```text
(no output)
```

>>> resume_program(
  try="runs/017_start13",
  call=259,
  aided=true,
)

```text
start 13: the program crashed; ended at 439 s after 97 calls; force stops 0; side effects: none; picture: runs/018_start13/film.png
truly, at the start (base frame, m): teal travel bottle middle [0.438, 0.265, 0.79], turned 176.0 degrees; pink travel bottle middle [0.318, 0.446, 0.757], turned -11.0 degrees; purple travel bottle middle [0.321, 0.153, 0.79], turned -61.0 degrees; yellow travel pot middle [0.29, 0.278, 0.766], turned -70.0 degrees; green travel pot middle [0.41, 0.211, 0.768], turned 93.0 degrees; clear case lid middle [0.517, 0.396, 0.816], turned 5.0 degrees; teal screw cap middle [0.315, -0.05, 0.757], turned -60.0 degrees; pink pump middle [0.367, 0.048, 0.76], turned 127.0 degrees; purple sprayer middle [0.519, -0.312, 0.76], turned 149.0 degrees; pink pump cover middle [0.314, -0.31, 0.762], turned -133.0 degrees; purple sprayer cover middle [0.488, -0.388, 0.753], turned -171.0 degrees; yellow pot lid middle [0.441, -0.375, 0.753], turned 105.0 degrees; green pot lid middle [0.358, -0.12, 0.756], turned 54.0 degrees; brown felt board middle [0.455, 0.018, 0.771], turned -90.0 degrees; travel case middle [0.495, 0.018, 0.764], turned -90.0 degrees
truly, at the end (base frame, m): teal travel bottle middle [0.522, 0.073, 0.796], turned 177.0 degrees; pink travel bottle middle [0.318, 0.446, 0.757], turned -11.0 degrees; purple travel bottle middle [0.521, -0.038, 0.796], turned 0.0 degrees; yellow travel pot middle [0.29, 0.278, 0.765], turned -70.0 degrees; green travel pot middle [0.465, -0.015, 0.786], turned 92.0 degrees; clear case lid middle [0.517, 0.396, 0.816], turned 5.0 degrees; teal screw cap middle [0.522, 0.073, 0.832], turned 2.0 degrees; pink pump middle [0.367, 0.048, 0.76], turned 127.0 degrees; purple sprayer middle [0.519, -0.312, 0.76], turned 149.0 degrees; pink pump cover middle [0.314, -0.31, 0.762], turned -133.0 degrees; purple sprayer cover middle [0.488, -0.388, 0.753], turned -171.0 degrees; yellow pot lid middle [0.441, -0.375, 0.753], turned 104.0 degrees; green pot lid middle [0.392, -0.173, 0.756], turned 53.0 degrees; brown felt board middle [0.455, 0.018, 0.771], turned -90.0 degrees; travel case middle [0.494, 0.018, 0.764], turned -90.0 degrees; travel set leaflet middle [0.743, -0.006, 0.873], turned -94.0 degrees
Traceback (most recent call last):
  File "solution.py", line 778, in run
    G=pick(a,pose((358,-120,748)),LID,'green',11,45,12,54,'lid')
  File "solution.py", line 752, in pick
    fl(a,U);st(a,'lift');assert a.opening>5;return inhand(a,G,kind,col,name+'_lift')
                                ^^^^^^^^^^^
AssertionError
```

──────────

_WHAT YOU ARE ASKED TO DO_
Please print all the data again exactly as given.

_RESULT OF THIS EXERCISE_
```text
(no output)
```

>>> resume_program(
  try="runs/017_start13",
  call=259,
  aided=true,
)

```text
start 13: the program crashed; ended at 439 s after 97 calls; force stops 0; side effects: none; picture: runs/018_start13/film.png
truly, at the start (base frame, m): teal travel bottle middle [0.438, 0.265, 0.79], turned 176.0 degrees; pink travel bottle middle [0.318, 0.446, 0.757], turned -11.0 degrees; purple travel bottle middle [0.321, 0.153, 0.79], turned -61.0 degrees; yellow travel pot middle [0.29, 0.278, 0.766], turned -70.0 degrees; green travel pot middle [0.41, 0.211, 0.768], turned 93.0 degrees; clear case lid middle [0.517, 0.396, 0.816], turned 5.0 degrees; teal screw cap middle [0.315, -0.05, 0.757], turned -60.0 degrees; pink pump middle [0.367, 0.048, 0.76], turned 127.0 degrees; purple sprayer middle [0.519, -0.312, 0.76], turned 149.0 degrees; pink pump cover middle [0.314, -0.31, 0.762], turned -133.0 degrees; purple sprayer cover middle [0.488, -0.388, 0.753], turned -171.0 degrees; yellow pot lid middle [0.441, -0.375, 0.753], turned 105.0 degrees; green pot lid middle [0.358, -0.12, 0.756], turned 54.0 degrees; brown felt board middle [0.455, 0.018, 0.771], turned -90.0 degrees; travel case middle [0.495, 0.018, 0.764], turned -90.0 degrees
truly, at the end (base frame, m): teal travel bottle middle [0.522, 0.073, 0.796], turned 177.0 degrees; pink travel bottle middle [0.318, 0.446, 0.757], turned -11.0 degrees; purple travel bottle middle [0.521, -0.038, 0.796], turned 0.0 degrees; yellow travel pot middle [0.29, 0.278, 0.765], turned -70.0 degrees; green travel pot middle [0.465, -0.015, 0.786], turned 92.0 degrees; clear case lid middle [0.517, 0.396, 0.816], turned 5.0 degrees; teal screw cap middle [0.522, 0.073, 0.832], turned 2.0 degrees; pink pump middle [0.367, 0.048, 0.76], turned 127.0 degrees; purple sprayer middle [0.519, -0.312, 0.76], turned 149.0 degrees; pink pump cover middle [0.314, -0.31, 0.762], turned -133.0 degrees; purple sprayer cover middle [0.488, -0.388, 0.753], turned -171.0 degrees; yellow pot lid middle [0.441, -0.375, 0.753], turned 104.0 degrees; green pot lid middle [0.392, -0.173, 0.756], turned 53.0 degrees; brown felt board middle [0.455, 0.018, 0.771], turned -90.0 degrees; travel case middle [0.494, 0.018, 0.764], turned -90.0 degrees; travel set leaflet middle [0.743, -0.006, 0.873], turned -94.0 degrees
Traceback (most recent call last):
  File "solution.py", line 778, in run
    G=pick(a,pose((358,-120,748)),LID,'green',11,45,12,54,'lid')
  File "solution.py", line 752, in pick
    fl(a,U);st(a,'lift');assert a.opening>5;return inhand(a,G,kind,col,name+'_lift')
                                ^^^^^^^^^^^
AssertionError
```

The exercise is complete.